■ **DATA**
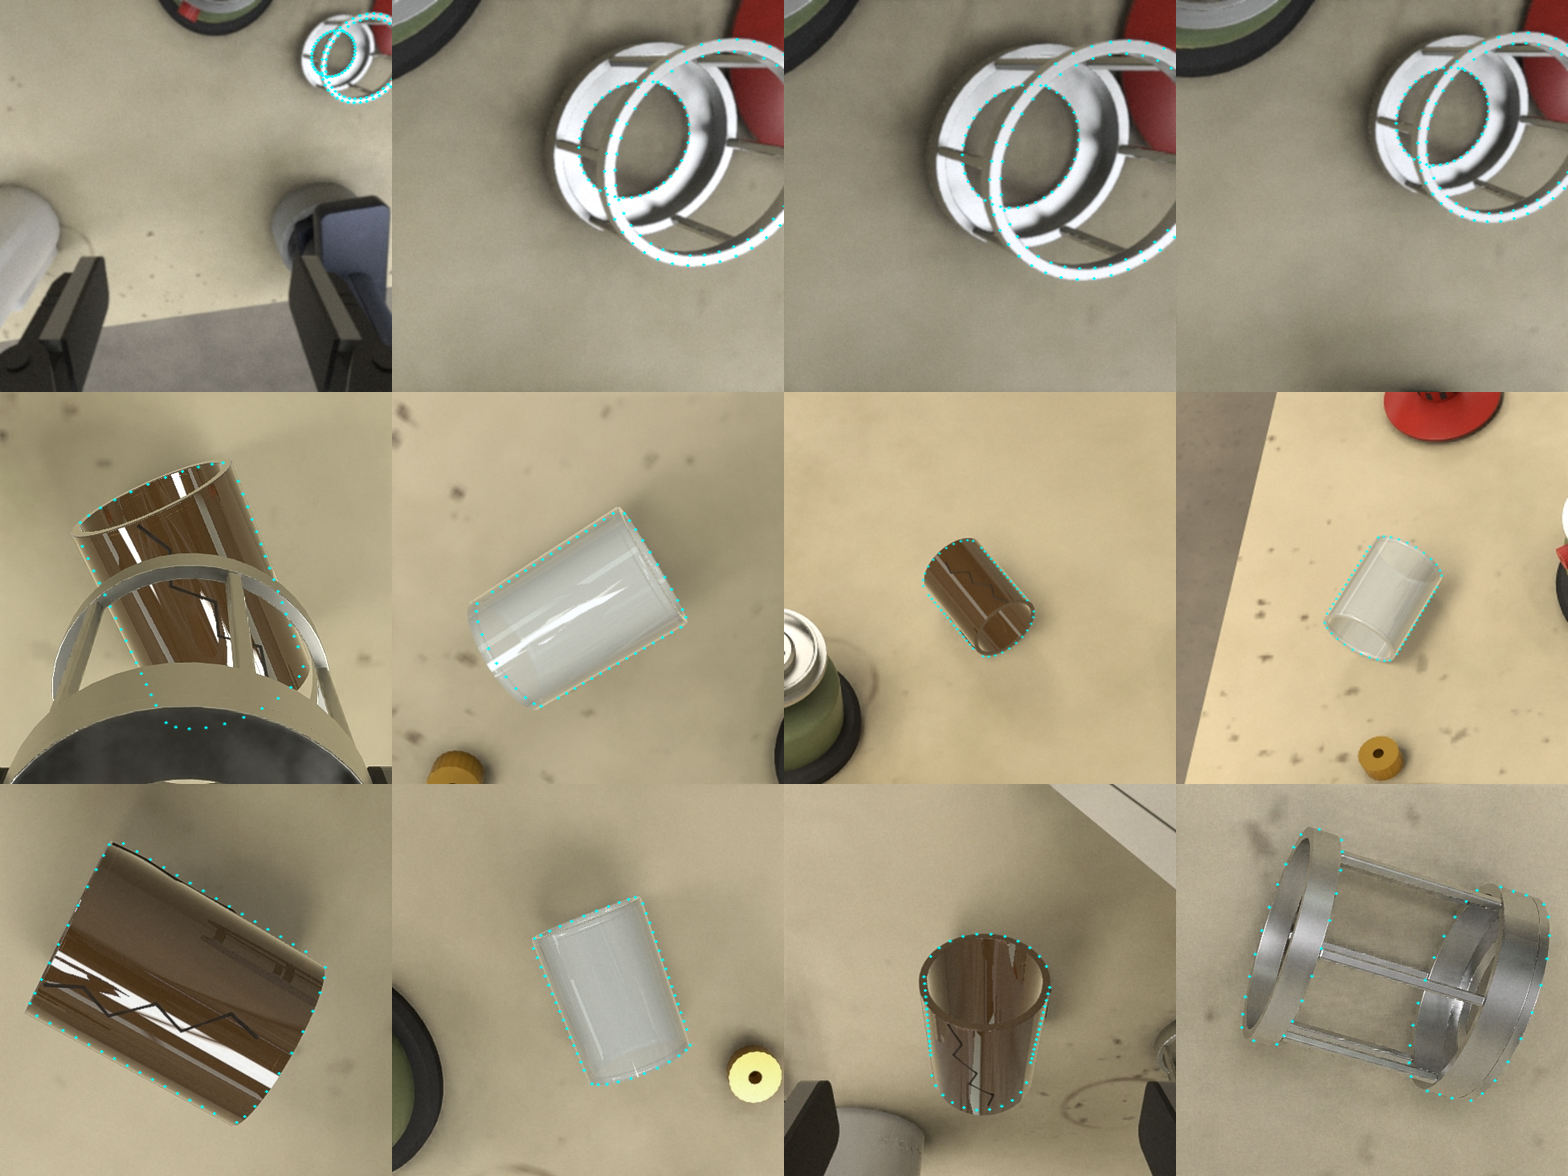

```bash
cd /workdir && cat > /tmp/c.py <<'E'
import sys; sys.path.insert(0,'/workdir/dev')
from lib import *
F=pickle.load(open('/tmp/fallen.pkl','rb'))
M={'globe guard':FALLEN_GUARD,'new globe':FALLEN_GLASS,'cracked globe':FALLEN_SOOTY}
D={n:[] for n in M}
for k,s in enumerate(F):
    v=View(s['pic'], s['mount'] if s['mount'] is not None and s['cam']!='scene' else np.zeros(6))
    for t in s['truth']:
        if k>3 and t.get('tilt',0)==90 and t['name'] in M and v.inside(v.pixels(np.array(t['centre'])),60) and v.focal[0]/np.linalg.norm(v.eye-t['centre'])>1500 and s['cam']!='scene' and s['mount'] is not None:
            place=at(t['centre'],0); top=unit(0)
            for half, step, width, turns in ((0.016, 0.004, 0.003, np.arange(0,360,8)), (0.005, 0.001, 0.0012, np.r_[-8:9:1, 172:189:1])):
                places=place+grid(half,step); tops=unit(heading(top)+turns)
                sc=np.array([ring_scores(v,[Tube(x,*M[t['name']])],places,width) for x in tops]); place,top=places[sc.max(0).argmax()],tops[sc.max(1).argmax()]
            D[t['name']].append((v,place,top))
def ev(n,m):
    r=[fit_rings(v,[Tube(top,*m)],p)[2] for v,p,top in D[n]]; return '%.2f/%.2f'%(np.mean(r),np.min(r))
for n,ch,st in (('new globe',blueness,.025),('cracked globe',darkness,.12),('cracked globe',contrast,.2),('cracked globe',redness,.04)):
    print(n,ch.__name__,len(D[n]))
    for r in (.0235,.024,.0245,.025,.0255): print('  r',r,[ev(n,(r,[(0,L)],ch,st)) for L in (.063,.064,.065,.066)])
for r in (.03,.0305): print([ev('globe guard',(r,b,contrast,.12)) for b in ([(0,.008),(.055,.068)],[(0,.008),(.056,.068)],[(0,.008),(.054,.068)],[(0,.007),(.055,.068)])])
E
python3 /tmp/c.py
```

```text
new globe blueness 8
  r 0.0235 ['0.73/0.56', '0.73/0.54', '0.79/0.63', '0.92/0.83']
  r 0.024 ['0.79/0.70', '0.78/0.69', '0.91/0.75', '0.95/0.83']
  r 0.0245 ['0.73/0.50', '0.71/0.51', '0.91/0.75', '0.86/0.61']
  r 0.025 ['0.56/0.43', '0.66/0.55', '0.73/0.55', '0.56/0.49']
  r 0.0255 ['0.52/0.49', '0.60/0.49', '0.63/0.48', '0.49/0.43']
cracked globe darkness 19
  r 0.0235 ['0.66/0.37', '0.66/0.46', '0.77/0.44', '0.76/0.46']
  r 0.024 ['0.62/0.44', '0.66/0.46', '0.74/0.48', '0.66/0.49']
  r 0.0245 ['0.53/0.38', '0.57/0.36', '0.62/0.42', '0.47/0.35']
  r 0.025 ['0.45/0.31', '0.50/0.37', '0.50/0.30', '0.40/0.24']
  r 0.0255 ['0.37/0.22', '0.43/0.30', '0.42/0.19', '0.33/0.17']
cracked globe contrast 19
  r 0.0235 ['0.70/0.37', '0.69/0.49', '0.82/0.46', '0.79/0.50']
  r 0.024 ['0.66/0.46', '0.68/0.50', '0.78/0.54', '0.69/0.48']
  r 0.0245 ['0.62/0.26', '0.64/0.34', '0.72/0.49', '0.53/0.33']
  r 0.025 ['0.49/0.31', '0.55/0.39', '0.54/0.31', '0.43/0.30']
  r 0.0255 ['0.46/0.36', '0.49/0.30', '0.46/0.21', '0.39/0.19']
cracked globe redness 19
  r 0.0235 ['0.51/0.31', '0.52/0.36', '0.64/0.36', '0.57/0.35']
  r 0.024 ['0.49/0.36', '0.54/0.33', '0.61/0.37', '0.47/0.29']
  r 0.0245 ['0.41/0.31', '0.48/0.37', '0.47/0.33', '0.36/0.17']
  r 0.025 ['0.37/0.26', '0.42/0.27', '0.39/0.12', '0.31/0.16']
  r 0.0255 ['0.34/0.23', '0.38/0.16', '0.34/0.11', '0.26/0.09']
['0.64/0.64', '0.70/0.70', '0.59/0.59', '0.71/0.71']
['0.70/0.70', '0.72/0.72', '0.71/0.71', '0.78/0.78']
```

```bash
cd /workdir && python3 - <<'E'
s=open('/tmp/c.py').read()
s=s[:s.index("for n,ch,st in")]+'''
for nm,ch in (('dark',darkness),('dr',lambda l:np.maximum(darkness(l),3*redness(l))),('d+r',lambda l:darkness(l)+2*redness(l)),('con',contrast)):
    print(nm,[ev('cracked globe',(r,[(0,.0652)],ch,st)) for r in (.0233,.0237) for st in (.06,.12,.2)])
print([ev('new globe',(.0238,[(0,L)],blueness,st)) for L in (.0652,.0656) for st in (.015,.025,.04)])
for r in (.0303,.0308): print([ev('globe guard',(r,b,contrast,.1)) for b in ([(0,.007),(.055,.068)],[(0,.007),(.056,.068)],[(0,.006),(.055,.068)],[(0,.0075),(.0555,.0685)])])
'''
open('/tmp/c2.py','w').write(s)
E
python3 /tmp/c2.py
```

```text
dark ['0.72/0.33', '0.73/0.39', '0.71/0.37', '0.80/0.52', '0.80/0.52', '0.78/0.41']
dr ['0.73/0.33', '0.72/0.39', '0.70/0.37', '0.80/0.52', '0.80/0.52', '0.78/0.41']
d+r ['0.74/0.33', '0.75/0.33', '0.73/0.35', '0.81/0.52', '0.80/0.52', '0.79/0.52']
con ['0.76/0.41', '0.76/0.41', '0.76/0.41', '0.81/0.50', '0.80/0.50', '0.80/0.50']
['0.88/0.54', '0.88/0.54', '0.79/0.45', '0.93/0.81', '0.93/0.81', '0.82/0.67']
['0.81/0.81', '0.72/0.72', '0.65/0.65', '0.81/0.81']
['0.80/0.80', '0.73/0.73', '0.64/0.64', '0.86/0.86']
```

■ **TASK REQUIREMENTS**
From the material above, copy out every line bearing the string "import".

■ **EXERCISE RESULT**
import sys; sys.path.insert(0,'/workdir/dev')
from lib import *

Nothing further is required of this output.